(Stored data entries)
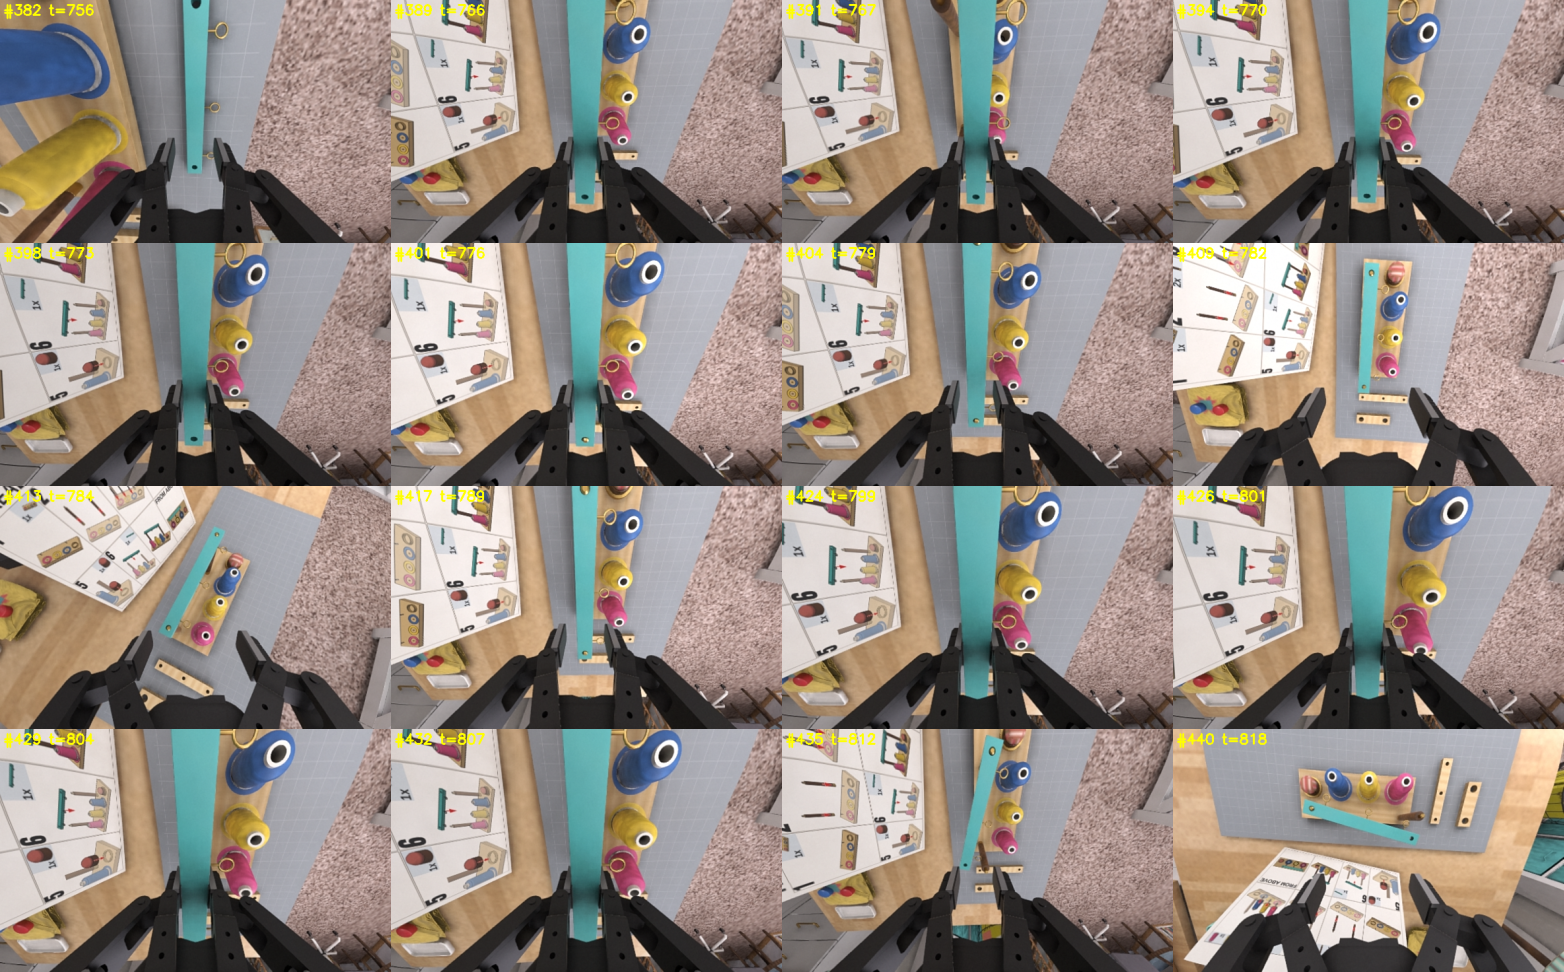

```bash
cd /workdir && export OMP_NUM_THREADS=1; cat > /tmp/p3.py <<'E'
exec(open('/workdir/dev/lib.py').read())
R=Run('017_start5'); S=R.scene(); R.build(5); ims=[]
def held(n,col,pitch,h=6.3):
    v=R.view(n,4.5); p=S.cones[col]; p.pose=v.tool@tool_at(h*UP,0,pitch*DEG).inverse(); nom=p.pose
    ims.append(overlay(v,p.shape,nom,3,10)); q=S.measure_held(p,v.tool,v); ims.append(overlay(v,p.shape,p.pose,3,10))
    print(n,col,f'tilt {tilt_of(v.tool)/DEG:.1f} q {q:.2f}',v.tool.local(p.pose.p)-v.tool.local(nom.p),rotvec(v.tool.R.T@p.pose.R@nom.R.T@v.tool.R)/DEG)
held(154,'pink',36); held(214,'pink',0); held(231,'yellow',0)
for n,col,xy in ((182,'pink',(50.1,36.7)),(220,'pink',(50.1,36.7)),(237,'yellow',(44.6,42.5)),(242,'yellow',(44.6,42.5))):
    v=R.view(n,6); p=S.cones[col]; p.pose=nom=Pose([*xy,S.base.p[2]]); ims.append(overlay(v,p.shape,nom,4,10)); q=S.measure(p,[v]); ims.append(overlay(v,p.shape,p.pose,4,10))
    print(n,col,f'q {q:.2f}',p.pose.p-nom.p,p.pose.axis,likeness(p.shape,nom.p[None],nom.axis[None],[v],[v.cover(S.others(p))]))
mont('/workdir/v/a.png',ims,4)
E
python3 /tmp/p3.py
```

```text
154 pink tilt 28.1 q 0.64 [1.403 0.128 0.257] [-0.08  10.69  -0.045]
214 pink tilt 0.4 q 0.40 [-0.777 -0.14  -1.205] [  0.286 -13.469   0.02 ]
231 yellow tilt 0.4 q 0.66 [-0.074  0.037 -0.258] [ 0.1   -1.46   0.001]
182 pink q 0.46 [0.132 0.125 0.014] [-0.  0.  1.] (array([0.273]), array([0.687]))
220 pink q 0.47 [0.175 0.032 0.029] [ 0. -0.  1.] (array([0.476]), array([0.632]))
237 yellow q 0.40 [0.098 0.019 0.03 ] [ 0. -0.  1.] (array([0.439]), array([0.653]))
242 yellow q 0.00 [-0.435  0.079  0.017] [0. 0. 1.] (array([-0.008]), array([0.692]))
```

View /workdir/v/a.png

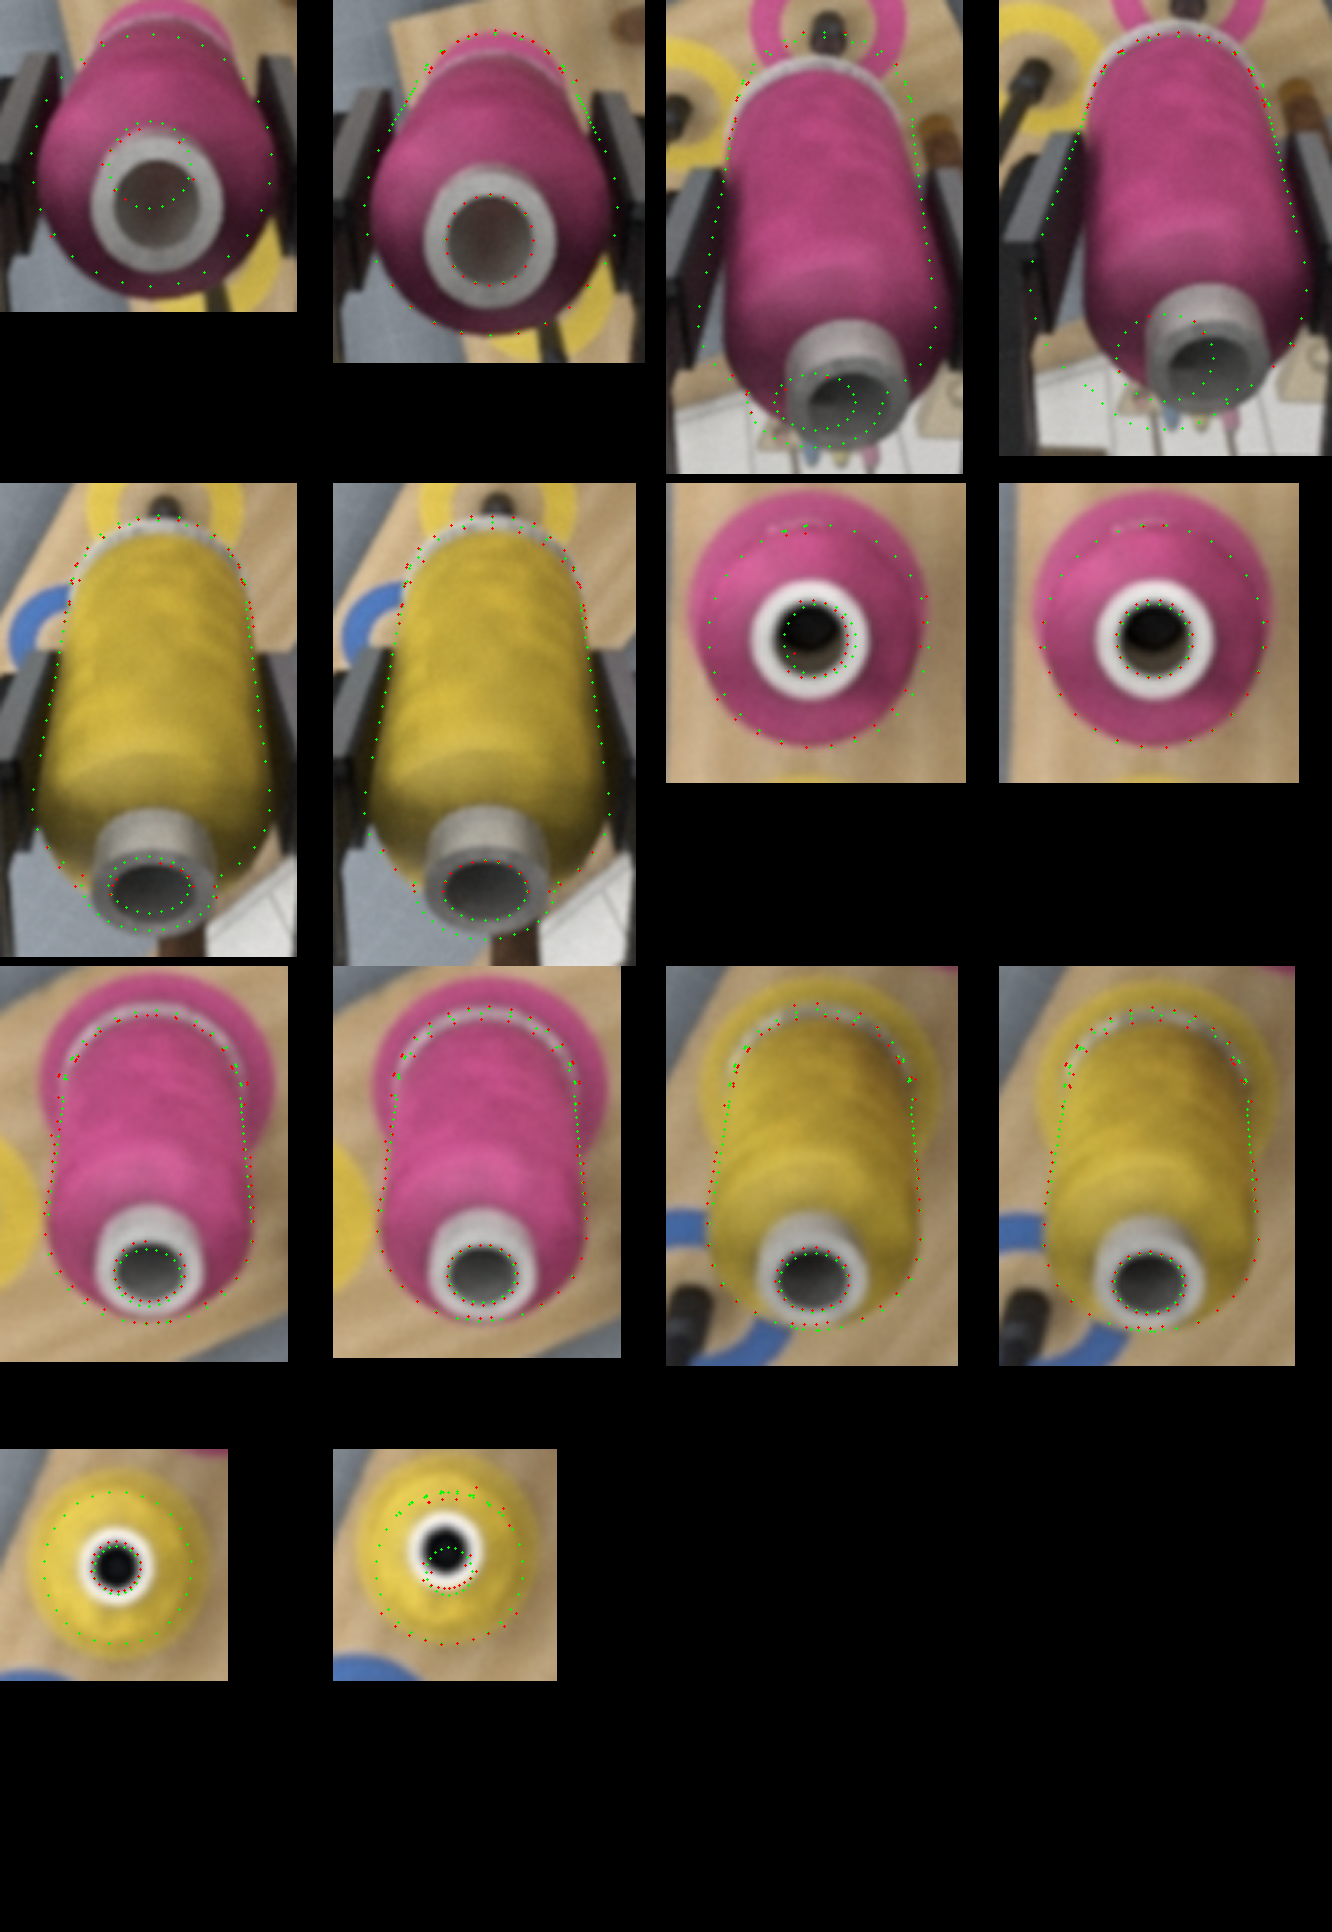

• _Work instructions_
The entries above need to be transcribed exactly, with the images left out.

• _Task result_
```bash
cd /workdir && export OMP_NUM_THREADS=1; cat > /tmp/p3.py <<'E'
exec(open('/workdir/dev/lib.py').read())
R=Run('017_start5'); S=R.scene(); R.build(5); ims=[]
def held(n,col,pitch,h=6.3):
    v=R.view(n,4.5); p=S.cones[col]; p.pose=v.tool@tool_at(h*UP,0,pitch*DEG).inverse(); nom=p.pose
    ims.append(overlay(v,p.shape,nom,3,10)); q=S.measure_held(p,v.tool,v); ims.append(overlay(v,p.shape,p.pose,3,10))
    print(n,col,f'tilt {tilt_of(v.tool)/DEG:.1f} q {q:.2f}',v.tool.local(p.pose.p)-v.tool.local(nom.p),rotvec(v.tool.R.T@p.pose.R@nom.R.T@v.tool.R)/DEG)
held(154,'pink',36); held(214,'pink',0); held(231,'yellow',0)
for n,col,xy in ((182,'pink',(50.1,36.7)),(220,'pink',(50.1,36.7)),(237,'yellow',(44.6,42.5)),(242,'yellow',(44.6,42.5))):
    v=R.view(n,6); p=S.cones[col]; p.pose=nom=Pose([*xy,S.base.p[2]]); ims.append(overlay(v,p.shape,nom,4,10)); q=S.measure(p,[v]); ims.append(overlay(v,p.shape,p.pose,4,10))
    print(n,col,f'q {q:.2f}',p.pose.p-nom.p,p.pose.axis,likeness(p.shape,nom.p[None],nom.axis[None],[v],[v.cover(S.others(p))]))
mont('/workdir/v/a.png',ims,4)
E
python3 /tmp/p3.py
```

```text
154 pink tilt 28.1 q 0.64 [1.403 0.128 0.257] [-0.08  10.69  -0.045]
214 pink tilt 0.4 q 0.40 [-0.777 -0.14  -1.205] [  0.286 -13.469   0.02 ]
231 yellow tilt 0.4 q 0.66 [-0.074  0.037 -0.258] [ 0.1   -1.46   0.001]
182 pink q 0.46 [0.132 0.125 0.014] [-0.  0.  1.] (array([0.273]), array([0.687]))
220 pink q 0.47 [0.175 0.032 0.029] [ 0. -0.  1.] (array([0.476]), array([0.632]))
237 yellow q 0.40 [0.098 0.019 0.03 ] [ 0. -0.  1.] (array([0.439]), array([0.653]))
242 yellow q 0.00 [-0.435  0.079  0.017] [0. 0. 1.] (array([-0.008]), array([0.692]))
```

View /workdir/v/a.png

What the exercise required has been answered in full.